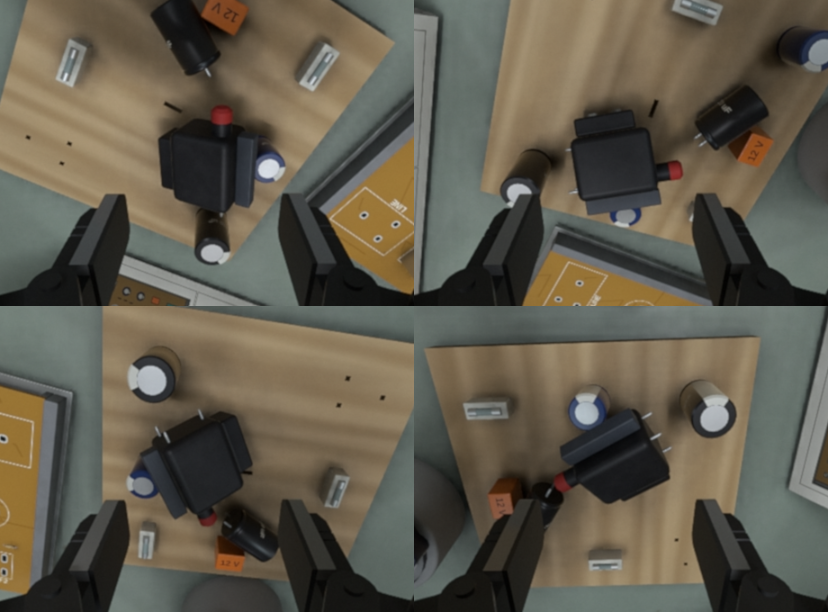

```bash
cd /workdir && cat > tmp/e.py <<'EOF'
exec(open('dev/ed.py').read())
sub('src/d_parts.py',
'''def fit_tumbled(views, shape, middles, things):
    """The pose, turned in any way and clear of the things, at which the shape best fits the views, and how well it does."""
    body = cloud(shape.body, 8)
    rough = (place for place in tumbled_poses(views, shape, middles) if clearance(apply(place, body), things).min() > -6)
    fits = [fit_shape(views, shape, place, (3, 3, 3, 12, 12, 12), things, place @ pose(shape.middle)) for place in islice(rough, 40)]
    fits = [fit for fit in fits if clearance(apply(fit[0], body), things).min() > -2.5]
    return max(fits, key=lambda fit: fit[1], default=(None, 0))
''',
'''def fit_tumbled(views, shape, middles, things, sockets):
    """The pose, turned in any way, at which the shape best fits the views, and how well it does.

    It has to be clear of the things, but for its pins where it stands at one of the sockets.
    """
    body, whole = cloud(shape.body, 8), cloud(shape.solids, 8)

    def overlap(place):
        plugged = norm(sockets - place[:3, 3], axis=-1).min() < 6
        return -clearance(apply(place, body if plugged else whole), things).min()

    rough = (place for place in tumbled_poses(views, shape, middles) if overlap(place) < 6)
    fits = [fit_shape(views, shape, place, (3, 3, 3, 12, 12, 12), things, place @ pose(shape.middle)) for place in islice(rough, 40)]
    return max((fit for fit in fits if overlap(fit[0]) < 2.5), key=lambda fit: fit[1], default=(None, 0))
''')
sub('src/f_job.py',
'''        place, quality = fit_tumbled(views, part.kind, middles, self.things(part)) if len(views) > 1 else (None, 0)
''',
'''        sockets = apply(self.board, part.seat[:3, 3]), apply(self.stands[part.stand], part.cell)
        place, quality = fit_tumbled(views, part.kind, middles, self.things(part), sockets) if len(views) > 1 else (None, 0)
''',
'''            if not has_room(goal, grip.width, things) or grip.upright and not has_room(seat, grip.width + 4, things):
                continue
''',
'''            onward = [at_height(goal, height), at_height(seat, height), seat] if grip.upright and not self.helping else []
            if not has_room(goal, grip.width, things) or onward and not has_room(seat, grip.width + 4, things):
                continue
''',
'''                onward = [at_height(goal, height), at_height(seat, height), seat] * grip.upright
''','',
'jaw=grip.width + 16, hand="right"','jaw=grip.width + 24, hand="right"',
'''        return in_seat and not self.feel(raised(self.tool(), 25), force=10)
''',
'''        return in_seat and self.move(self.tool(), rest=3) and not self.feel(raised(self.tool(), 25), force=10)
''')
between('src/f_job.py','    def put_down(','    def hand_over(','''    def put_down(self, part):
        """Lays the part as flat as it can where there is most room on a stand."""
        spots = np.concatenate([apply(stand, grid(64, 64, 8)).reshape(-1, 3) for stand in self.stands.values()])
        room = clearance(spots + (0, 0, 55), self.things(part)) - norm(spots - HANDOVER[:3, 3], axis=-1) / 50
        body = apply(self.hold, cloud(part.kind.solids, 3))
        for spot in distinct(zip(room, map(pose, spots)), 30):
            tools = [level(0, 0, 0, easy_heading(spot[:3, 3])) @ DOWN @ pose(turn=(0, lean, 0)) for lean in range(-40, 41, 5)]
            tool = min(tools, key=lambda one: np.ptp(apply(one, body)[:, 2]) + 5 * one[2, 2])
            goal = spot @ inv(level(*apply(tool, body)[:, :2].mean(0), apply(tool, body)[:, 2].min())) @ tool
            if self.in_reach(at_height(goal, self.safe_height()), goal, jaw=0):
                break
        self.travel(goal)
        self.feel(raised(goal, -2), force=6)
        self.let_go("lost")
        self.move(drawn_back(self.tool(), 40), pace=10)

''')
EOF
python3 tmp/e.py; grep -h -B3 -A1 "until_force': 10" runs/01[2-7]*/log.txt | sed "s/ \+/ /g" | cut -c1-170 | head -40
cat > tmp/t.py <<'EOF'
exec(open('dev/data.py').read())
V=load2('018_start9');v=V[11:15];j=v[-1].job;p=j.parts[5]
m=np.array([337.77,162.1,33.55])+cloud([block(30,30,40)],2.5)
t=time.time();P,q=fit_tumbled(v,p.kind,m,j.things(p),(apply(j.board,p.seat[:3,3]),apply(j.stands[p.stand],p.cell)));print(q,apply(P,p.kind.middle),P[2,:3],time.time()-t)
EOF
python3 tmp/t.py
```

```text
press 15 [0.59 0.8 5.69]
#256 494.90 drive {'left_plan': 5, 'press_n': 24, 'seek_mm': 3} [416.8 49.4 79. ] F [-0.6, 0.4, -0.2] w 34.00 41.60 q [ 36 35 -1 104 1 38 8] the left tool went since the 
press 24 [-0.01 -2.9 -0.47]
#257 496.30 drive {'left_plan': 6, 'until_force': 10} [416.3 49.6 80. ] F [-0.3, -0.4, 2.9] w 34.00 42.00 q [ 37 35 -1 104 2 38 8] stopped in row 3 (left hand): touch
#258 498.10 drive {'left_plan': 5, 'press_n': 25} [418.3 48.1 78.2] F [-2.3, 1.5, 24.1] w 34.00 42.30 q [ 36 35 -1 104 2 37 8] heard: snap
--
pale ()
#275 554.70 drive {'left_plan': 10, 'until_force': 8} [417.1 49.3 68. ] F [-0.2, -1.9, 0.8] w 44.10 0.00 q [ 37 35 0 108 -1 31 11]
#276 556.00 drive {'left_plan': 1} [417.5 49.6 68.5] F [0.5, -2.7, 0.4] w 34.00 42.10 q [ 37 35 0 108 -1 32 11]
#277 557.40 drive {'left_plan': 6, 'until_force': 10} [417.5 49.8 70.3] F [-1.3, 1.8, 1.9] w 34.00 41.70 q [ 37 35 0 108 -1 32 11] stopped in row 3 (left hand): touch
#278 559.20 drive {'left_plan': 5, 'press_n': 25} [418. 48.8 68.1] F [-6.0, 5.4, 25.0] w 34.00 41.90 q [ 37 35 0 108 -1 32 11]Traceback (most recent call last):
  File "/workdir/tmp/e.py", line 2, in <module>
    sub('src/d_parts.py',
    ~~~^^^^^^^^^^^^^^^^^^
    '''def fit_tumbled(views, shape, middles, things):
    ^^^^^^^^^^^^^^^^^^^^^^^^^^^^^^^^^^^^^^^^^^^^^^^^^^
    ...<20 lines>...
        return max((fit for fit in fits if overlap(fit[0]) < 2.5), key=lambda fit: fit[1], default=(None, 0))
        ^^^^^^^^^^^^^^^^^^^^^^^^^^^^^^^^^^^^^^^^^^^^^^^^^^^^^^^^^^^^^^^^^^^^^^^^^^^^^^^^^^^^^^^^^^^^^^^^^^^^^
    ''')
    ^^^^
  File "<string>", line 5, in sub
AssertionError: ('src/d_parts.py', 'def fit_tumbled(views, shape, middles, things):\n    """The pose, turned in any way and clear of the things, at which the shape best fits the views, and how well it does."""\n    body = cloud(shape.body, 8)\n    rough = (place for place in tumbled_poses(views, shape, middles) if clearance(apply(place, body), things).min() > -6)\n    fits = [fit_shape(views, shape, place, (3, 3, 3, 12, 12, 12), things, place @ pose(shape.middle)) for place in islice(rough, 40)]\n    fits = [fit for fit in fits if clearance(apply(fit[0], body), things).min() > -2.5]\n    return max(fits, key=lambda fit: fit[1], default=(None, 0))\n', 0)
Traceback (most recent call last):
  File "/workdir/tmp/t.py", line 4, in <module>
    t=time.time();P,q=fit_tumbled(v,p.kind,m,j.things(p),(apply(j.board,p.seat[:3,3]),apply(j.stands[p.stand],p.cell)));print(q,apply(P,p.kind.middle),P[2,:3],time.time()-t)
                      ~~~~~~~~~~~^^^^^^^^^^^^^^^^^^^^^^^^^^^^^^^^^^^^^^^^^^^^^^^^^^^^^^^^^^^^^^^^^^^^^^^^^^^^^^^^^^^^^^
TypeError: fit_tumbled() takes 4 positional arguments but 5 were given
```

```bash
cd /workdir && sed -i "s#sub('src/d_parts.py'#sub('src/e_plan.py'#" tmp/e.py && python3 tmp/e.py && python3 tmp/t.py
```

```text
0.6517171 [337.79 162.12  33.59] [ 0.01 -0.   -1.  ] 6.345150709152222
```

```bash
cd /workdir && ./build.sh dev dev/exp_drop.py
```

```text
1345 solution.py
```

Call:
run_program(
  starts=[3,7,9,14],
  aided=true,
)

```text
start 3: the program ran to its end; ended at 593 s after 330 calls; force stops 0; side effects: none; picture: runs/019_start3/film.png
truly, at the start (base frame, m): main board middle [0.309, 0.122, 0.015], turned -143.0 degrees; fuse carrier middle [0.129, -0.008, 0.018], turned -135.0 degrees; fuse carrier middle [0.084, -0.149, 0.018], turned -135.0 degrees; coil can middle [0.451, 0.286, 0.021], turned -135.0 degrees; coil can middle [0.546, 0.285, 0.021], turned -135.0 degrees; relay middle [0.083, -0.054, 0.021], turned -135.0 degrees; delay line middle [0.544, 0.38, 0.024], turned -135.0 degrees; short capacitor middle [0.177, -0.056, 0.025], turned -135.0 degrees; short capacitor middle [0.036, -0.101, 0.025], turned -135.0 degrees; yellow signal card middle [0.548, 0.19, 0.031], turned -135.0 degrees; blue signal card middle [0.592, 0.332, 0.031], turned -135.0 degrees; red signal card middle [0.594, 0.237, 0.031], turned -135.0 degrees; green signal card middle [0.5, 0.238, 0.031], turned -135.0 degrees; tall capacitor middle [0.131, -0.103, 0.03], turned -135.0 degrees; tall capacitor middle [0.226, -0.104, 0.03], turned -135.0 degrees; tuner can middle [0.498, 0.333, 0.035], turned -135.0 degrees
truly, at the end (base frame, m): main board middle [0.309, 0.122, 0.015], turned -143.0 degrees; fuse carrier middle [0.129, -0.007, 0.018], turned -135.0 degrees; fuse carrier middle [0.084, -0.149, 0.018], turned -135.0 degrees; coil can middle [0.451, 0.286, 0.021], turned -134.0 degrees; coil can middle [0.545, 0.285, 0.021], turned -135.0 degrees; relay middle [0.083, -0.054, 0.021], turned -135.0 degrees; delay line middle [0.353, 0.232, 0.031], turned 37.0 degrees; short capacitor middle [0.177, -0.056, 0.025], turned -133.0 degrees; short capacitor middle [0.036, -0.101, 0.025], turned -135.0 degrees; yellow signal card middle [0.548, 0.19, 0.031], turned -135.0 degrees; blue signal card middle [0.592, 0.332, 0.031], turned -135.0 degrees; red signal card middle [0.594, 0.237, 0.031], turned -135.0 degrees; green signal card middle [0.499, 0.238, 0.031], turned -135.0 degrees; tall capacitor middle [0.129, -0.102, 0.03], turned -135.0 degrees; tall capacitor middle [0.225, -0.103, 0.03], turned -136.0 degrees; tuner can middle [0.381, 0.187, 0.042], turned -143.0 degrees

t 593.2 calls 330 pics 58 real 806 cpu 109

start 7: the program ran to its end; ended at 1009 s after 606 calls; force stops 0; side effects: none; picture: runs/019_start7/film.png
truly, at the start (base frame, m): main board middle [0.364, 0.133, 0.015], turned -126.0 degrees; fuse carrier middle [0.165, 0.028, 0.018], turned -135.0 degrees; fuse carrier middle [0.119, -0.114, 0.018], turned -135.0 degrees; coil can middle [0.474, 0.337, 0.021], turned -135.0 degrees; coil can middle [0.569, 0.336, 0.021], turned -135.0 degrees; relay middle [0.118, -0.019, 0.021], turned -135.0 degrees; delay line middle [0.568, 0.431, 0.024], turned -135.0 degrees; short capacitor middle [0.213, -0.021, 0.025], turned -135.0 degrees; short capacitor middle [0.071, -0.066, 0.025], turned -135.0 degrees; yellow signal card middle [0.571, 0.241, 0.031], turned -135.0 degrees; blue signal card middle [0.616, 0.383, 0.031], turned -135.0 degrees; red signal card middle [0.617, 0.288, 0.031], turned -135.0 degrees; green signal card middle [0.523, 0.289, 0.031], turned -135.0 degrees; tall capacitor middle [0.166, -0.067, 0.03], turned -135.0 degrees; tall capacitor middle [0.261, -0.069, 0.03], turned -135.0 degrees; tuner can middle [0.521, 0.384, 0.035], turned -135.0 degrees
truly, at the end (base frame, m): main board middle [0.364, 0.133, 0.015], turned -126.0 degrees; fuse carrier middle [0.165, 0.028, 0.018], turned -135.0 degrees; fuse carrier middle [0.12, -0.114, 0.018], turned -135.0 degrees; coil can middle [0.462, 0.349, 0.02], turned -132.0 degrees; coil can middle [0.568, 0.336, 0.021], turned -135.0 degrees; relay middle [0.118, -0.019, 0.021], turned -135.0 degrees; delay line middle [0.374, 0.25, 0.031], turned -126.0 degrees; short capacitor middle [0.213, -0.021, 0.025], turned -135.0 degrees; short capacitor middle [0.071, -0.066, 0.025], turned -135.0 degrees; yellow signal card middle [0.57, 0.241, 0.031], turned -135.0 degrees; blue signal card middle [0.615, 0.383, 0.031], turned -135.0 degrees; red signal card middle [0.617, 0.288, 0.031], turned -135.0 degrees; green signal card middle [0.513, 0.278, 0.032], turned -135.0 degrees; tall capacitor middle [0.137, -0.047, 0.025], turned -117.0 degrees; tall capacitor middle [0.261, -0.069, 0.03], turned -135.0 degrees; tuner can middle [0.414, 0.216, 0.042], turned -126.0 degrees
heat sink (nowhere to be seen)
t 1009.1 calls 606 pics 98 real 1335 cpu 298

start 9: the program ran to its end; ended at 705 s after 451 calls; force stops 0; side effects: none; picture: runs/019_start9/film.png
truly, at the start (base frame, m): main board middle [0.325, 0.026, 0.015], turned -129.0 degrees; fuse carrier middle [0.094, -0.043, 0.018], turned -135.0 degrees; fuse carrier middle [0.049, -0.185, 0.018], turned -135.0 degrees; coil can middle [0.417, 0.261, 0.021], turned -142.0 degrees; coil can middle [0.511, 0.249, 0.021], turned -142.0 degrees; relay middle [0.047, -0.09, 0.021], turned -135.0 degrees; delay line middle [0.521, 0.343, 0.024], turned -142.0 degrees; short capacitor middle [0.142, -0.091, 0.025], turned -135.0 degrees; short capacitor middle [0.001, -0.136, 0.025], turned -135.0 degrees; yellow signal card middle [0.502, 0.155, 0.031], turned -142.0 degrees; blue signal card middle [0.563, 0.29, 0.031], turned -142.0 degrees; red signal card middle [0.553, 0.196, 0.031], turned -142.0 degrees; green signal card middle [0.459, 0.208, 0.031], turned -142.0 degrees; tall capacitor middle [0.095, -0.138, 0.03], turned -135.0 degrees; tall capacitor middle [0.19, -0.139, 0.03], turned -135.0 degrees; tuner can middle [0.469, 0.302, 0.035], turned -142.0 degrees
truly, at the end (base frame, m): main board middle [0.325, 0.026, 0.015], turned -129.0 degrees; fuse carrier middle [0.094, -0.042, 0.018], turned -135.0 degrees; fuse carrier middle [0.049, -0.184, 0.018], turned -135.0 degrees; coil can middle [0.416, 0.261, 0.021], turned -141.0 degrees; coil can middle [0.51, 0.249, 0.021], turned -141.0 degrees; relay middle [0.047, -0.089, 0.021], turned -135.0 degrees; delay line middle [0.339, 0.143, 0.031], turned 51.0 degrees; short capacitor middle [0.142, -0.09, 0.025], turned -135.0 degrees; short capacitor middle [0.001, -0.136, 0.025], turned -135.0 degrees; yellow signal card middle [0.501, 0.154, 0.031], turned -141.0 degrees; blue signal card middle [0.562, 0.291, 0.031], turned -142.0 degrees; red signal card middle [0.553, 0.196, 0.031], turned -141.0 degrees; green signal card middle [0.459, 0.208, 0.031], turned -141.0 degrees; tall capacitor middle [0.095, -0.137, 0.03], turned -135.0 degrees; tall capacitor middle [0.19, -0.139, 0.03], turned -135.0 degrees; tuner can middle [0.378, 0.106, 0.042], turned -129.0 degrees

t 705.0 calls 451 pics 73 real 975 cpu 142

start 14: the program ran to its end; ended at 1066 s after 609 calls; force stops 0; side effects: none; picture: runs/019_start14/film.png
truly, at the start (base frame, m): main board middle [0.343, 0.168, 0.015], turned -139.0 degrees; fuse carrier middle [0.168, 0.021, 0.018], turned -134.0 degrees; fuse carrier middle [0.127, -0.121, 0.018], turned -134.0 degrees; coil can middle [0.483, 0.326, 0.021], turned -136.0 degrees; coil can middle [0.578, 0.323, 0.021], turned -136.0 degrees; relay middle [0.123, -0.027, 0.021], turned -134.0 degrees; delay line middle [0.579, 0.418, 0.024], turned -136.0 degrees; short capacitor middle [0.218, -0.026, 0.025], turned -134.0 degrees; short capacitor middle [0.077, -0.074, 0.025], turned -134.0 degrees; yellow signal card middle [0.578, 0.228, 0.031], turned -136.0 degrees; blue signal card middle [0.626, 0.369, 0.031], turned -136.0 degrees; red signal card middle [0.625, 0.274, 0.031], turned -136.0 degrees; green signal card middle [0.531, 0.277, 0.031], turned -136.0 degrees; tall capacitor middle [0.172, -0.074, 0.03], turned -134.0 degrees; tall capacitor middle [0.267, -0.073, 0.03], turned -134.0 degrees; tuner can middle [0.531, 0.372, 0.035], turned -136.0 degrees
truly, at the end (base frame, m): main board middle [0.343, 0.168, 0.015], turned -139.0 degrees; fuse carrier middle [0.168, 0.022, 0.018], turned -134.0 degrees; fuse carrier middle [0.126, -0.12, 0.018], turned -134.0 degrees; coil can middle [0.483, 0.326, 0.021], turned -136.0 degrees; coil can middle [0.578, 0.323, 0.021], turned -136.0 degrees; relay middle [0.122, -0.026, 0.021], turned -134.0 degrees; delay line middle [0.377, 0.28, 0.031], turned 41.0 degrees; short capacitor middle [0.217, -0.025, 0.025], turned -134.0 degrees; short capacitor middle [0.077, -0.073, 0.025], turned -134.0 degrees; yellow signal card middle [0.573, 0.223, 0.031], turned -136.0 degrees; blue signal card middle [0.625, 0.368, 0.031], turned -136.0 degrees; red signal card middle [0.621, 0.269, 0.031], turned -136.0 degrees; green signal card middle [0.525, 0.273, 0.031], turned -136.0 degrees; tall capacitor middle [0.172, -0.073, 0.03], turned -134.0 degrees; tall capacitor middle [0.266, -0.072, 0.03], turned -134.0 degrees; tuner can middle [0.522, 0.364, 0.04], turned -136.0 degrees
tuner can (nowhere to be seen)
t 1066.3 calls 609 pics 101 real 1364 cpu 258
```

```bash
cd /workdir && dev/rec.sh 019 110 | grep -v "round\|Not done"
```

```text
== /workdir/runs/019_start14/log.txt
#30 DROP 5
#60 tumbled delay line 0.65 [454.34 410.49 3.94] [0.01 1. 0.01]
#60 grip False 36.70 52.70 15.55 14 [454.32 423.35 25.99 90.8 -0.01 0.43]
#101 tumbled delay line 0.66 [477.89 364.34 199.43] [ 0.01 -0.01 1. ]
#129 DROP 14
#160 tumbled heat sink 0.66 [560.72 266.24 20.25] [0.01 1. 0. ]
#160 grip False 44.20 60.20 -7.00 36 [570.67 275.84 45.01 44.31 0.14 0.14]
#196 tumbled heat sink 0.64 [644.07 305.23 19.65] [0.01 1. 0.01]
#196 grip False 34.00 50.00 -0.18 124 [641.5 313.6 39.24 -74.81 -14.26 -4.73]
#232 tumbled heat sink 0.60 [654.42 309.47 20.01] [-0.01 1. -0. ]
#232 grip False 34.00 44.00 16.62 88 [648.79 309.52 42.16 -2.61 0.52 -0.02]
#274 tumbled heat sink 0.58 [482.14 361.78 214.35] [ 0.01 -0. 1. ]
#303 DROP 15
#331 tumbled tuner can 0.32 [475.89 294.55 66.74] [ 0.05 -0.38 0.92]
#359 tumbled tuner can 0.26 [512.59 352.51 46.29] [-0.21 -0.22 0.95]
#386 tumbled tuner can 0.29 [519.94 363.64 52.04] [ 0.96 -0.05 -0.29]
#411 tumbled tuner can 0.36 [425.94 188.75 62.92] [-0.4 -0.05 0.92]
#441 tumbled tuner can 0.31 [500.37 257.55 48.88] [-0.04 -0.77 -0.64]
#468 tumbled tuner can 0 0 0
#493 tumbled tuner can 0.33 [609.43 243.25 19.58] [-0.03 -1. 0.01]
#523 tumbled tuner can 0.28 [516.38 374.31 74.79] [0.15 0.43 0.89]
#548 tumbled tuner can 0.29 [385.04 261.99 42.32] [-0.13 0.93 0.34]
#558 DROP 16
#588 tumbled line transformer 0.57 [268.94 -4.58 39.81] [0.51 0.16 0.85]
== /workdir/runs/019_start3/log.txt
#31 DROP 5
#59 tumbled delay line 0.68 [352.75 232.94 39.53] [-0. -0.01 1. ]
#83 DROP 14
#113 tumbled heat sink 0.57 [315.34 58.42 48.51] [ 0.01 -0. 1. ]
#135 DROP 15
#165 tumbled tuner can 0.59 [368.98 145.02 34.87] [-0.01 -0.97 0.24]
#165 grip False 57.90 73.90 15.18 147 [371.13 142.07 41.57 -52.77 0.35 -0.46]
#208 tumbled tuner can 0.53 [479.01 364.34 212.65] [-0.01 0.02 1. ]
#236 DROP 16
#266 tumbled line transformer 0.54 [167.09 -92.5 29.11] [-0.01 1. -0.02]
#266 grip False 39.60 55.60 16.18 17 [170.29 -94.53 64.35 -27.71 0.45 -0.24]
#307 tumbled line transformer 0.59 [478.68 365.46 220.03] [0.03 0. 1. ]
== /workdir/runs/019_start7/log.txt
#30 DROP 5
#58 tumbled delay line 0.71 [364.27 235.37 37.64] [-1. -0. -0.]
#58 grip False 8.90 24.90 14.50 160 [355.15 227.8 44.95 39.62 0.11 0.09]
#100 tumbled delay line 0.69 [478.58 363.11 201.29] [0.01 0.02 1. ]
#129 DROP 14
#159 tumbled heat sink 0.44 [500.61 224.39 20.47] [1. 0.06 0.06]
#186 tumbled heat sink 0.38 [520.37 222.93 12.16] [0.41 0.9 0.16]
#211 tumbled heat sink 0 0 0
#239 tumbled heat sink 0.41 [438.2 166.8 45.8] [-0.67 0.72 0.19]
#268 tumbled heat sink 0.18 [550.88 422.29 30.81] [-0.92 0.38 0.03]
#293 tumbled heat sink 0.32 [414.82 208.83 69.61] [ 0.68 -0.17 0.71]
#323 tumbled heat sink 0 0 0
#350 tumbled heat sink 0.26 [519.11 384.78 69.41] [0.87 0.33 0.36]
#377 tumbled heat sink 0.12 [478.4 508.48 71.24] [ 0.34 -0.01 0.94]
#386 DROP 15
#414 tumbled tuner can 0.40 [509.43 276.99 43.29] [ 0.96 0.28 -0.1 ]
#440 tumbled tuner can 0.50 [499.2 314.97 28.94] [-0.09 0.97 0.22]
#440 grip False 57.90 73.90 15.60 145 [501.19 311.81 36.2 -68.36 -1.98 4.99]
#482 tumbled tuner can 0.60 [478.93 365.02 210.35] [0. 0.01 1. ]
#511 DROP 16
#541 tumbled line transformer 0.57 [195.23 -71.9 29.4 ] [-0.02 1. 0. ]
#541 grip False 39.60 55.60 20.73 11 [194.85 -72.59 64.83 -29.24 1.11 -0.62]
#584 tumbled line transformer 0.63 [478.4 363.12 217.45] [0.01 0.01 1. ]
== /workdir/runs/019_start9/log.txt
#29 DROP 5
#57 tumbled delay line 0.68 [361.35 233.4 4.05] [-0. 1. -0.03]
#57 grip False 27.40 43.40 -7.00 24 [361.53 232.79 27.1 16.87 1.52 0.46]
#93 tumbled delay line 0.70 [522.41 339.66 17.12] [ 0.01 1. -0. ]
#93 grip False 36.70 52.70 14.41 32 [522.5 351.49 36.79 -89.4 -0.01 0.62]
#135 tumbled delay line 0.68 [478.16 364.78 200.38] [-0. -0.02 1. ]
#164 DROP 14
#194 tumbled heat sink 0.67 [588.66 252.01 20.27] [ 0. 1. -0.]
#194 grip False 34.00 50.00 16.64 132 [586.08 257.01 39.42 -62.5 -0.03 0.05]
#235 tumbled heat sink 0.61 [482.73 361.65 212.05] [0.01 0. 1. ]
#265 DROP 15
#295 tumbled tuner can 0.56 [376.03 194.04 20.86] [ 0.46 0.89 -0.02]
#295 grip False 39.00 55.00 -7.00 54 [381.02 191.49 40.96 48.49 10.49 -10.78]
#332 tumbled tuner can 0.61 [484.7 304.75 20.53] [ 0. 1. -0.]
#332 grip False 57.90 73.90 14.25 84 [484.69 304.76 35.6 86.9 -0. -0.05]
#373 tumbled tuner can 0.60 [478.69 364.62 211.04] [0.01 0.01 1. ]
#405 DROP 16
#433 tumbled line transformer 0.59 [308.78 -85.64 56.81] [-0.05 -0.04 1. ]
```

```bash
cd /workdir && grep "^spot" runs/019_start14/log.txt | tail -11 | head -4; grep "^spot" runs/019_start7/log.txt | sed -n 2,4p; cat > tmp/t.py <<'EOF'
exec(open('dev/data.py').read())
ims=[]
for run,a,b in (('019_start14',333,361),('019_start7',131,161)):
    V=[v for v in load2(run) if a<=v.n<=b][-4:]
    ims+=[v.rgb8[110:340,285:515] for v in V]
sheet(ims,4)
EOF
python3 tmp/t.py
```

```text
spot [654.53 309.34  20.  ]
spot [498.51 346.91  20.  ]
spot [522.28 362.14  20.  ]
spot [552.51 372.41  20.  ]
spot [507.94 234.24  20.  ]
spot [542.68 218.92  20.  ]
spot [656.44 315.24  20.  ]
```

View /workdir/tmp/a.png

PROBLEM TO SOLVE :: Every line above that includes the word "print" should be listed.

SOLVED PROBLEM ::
t=time.time();P,q=fit_tumbled(v,p.kind,m,j.things(p),(apply(j.board,p.seat[:3,3]),apply(j.stands[p.stand],p.cell)));print(q,apply(P,p.kind.middle),P[2,:3],time.time()-t)
    t=time.time();P,q=fit_tumbled(v,p.kind,m,j.things(p),(apply(j.board,p.seat[:3,3]),apply(j.stands[p.stand],p.cell)));print(q,apply(P,p.kind.middle),P[2,:3],time.time()-t)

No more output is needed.